We are the children our parents warned us about.

Kahlil Gibran compares the upbringing of children to an archer aiming and releasing an arrow - The Prophet on Children

You are the bows from which your children * as living arrows are sent forth.* The archer sees the mark upon the path of the infinite, *and He bends you with His might * that His arrows may go swift and far. Let your bending in the Archer’s hand be for gladness; *For even as He loves the arrow that flies, * so He loves also the bow that is stable.

**Adolescence: ** a period from the tweens (teen twilight) to young adults.

This extended phase can either be a carefree, joyous idyllic time of your life or a miserably insecure and tormented time of confusing, conflicting values, identities and choice, full of youthful angst.

**Youth **can be a tumultuous and difficult time. Sufferers inhabit a world of extended sleep-ins, misguided arrogance, impulsive behaviour – risk taking with alcopops and newly acquired driving skills. Young people’s brains are underdeveloped and addled by a cocktail of hormones. They can’t be trusted to take on tasks requiring good judgement. Or so the rhetoric goes in the all-too-regular “What’s wrong with your teen?” tabloid feature.

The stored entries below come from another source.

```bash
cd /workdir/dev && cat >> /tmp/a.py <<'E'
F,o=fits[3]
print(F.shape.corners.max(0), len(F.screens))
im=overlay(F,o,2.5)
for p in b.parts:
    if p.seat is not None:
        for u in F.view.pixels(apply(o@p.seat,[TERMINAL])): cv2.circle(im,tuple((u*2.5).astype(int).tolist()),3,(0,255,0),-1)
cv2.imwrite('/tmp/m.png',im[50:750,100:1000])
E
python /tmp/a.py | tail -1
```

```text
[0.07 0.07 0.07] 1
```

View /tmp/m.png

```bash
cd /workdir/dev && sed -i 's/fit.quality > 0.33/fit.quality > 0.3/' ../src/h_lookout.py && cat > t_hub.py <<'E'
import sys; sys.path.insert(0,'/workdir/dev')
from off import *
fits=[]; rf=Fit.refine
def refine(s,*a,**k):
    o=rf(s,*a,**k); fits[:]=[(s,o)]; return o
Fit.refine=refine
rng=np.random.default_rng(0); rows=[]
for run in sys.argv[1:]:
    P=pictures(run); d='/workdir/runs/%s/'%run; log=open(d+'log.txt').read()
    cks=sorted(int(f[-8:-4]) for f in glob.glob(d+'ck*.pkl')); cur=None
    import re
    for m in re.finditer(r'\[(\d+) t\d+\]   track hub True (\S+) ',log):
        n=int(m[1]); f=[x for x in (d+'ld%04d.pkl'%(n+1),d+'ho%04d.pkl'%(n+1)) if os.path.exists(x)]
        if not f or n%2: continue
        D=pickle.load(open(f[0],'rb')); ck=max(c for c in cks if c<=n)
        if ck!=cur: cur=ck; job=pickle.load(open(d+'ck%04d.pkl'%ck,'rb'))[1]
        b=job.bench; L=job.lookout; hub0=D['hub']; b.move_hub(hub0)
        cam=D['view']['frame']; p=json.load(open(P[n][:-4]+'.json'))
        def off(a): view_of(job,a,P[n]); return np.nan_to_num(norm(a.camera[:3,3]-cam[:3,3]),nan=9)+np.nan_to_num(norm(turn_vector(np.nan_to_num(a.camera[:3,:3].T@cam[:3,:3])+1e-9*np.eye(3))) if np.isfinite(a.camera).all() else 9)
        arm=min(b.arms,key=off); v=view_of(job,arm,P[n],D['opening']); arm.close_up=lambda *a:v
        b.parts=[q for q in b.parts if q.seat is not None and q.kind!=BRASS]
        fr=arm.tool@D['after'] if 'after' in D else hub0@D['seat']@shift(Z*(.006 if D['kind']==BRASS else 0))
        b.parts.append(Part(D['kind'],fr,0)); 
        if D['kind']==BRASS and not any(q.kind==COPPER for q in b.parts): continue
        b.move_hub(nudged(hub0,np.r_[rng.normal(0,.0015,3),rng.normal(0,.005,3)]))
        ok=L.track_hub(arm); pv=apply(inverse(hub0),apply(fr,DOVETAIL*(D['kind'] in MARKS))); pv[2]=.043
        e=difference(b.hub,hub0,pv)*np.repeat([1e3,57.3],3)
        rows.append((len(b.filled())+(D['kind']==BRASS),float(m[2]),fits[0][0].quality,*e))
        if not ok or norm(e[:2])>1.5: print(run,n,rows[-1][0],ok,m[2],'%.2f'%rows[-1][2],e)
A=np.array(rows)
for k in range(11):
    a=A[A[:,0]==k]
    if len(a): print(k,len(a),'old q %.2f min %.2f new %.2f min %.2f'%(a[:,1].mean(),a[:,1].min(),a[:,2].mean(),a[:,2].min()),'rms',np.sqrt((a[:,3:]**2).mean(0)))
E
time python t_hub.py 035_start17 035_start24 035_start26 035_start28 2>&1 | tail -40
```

Puberty, the name for a period of time of profound biological and chemical changes in our body, is arriving earlier - perhaps due to the food chain or other societal influences. A radical shift occurs as peers supplant family as motivators of social rewards system. Studies have demonstrated that teenagers will take more risks when performing in front of their peers and the intensity of novel experiences can never be recaptured.

While puberty arrives earlier, adult responsibilities are delayed. In primitive societies, children as young as seven are sometimes given adult tasks and responsibilities, yet in the modern world our education and apprenticeship is prolonged and may not eventuate until many years of schooling 21 +.

Problems can include: suffering from depression and anxiety in silence unaware that they are not alone in this, becoming a victim of physical, verbal or cyberbullying, pressures to indulge in binge consumption of alcohol or illicit drugs, eating disorders, as well as coming to terms with their s*xuality in an increasingly s*xualised, commercialised and commodified world.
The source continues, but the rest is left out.